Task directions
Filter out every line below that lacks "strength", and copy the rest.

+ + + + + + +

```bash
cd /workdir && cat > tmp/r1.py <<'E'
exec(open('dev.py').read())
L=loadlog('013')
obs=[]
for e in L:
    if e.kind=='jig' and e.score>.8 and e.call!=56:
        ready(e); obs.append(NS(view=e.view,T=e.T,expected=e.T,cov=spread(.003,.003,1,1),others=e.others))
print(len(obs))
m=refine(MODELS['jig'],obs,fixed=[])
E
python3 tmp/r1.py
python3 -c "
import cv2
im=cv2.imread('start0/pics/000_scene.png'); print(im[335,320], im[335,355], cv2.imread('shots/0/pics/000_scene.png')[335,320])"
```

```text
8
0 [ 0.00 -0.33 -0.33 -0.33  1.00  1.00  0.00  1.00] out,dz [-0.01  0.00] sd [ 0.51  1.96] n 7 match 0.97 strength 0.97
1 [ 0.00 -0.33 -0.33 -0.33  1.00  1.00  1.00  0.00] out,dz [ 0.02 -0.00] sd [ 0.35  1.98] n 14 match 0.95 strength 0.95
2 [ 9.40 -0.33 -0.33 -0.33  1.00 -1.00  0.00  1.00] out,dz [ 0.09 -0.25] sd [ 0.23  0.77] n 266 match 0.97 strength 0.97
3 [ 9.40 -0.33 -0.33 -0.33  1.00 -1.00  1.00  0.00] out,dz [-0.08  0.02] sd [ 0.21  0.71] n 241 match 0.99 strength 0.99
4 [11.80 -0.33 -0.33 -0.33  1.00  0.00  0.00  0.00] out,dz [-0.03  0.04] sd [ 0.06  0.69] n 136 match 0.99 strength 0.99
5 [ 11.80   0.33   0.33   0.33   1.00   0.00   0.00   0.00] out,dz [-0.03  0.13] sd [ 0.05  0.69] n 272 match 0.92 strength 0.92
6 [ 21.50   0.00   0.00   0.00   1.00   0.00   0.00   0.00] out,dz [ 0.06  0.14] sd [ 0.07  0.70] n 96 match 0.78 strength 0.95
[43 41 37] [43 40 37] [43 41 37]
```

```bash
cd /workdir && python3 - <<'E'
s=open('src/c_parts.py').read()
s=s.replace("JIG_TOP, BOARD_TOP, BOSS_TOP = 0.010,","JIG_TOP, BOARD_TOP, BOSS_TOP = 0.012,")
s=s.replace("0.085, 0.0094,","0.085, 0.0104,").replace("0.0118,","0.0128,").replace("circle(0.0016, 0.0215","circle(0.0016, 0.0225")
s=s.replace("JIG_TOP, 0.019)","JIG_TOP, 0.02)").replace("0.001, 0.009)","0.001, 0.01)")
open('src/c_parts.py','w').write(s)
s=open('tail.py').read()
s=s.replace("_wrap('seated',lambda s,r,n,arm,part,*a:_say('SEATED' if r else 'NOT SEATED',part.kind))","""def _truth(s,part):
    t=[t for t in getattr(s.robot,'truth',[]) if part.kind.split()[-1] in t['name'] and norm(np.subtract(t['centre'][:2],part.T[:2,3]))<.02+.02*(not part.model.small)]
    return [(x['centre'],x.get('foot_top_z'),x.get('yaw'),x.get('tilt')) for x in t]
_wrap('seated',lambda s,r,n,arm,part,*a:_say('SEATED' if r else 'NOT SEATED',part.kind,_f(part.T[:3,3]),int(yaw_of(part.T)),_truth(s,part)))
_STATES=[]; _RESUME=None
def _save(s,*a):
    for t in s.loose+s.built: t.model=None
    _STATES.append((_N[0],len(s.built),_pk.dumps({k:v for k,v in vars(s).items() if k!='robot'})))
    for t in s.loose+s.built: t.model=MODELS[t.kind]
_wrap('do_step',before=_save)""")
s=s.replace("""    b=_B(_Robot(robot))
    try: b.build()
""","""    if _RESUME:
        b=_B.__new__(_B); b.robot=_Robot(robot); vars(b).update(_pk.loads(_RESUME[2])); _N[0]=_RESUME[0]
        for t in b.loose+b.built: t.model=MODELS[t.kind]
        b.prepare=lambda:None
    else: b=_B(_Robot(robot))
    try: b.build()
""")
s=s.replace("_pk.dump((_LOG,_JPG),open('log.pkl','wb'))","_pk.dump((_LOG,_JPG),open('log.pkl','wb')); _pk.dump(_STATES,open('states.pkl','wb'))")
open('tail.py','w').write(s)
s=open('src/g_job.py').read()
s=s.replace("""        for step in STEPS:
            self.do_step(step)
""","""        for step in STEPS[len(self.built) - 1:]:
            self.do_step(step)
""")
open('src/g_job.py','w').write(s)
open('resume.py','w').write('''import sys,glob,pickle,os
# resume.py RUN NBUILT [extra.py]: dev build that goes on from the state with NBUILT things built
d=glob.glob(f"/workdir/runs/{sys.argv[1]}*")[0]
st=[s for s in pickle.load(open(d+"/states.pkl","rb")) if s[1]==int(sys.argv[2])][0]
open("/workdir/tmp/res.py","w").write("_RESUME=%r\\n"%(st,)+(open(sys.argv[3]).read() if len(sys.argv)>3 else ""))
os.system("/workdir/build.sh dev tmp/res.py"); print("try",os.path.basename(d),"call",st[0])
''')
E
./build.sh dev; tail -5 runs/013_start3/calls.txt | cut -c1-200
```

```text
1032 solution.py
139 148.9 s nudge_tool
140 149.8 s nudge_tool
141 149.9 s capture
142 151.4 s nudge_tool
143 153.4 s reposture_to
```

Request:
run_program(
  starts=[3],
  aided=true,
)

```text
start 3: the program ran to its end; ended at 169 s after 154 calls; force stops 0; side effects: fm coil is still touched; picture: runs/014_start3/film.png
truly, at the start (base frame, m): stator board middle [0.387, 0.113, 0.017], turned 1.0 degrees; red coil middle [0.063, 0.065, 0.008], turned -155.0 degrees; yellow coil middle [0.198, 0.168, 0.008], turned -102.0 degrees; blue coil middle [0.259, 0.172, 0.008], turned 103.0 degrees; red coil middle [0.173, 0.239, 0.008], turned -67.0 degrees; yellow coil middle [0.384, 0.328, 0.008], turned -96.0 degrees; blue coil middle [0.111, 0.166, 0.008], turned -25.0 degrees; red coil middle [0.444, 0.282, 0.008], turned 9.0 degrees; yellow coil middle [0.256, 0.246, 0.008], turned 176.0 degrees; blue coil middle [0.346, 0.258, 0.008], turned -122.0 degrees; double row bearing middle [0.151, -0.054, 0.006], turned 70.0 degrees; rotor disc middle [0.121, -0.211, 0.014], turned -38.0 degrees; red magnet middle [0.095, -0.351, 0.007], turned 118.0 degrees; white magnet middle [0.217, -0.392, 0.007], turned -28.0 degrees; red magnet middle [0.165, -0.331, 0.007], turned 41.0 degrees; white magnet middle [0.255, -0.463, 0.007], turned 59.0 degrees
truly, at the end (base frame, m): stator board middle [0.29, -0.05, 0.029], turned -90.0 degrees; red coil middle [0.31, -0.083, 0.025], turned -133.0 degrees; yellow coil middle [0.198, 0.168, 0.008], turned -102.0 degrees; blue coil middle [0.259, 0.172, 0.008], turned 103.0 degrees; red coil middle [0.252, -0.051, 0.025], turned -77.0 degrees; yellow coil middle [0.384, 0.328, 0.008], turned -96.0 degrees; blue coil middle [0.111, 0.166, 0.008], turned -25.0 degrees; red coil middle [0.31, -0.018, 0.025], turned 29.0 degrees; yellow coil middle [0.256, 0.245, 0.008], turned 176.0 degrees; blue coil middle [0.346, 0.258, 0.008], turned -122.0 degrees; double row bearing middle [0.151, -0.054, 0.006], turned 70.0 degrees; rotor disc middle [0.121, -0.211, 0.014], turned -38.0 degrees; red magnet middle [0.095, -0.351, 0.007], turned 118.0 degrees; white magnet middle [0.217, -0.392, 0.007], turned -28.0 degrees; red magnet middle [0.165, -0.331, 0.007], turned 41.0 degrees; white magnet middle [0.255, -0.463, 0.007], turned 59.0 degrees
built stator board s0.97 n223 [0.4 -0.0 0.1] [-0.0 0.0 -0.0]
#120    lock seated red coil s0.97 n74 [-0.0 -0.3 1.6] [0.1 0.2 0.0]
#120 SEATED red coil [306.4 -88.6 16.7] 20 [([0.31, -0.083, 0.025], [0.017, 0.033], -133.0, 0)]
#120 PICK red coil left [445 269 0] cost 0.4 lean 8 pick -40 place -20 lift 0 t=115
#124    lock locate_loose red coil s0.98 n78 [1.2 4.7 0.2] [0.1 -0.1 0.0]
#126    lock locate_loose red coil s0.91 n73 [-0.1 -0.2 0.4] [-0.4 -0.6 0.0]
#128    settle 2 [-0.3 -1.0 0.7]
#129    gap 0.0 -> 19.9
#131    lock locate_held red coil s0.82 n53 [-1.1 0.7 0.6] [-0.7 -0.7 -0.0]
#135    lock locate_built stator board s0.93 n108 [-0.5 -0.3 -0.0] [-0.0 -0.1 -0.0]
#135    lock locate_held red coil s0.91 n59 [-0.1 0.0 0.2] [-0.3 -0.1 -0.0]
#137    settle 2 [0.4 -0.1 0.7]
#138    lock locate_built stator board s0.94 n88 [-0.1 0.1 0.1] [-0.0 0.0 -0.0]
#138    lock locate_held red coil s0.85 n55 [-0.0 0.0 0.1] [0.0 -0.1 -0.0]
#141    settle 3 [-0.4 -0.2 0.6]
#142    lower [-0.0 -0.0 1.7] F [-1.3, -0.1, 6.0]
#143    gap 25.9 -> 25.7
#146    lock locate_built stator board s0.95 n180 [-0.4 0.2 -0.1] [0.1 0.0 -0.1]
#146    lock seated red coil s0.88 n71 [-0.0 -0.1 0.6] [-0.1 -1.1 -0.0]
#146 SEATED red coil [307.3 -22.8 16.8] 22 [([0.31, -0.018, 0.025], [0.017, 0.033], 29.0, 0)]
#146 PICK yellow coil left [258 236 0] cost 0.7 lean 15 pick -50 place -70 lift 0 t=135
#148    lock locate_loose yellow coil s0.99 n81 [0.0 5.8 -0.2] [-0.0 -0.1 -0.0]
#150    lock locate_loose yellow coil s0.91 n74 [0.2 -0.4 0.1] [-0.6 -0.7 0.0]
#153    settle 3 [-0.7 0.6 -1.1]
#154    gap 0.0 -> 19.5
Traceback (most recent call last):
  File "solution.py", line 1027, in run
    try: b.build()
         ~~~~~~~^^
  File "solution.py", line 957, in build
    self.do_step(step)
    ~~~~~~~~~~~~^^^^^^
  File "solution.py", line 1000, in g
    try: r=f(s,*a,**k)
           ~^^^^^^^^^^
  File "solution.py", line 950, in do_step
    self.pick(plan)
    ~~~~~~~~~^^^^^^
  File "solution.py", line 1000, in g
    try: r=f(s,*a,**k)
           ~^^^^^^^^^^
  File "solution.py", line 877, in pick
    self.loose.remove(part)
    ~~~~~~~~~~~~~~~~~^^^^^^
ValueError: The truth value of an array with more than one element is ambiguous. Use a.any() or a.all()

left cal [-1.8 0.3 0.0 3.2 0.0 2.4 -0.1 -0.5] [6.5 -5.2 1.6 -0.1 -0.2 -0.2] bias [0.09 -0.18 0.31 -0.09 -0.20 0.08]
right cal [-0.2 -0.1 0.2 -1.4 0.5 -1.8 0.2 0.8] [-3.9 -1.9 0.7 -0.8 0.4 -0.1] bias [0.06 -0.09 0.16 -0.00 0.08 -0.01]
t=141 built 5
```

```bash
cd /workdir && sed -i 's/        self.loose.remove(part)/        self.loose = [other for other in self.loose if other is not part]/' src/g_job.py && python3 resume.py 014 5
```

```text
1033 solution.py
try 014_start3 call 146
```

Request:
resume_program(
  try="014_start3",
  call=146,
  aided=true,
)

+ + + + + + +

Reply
0 [ 0.00 -0.33 -0.33 -0.33  1.00  1.00  0.00  1.00] out,dz [-0.01  0.00] sd [ 0.51  1.96] n 7 match 0.97 strength 0.97
1 [ 0.00 -0.33 -0.33 -0.33  1.00  1.00  1.00  0.00] out,dz [ 0.02 -0.00] sd [ 0.35  1.98] n 14 match 0.95 strength 0.95
2 [ 9.40 -0.33 -0.33 -0.33  1.00 -1.00  0.00  1.00] out,dz [ 0.09 -0.25] sd [ 0.23  0.77] n 266 match 0.97 strength 0.97
3 [ 9.40 -0.33 -0.33 -0.33  1.00 -1.00  1.00  0.00] out,dz [-0.08  0.02] sd [ 0.21  0.71] n 241 match 0.99 strength 0.99
4 [11.80 -0.33 -0.33 -0.33  1.00  0.00  0.00  0.00] out,dz [-0.03  0.04] sd [ 0.06  0.69] n 136 match 0.99 strength 0.99
5 [ 11.80   0.33   0.33   0.33   1.00   0.00   0.00   0.00] out,dz [-0.03  0.13] sd [ 0.05  0.69] n 272 match 0.92 strength 0.92
6 [ 21.50   0.00   0.00   0.00   1.00   0.00   0.00   0.00] out,dz [ 0.06  0.14] sd [ 0.07  0.70] n 96 match 0.78 strength 0.95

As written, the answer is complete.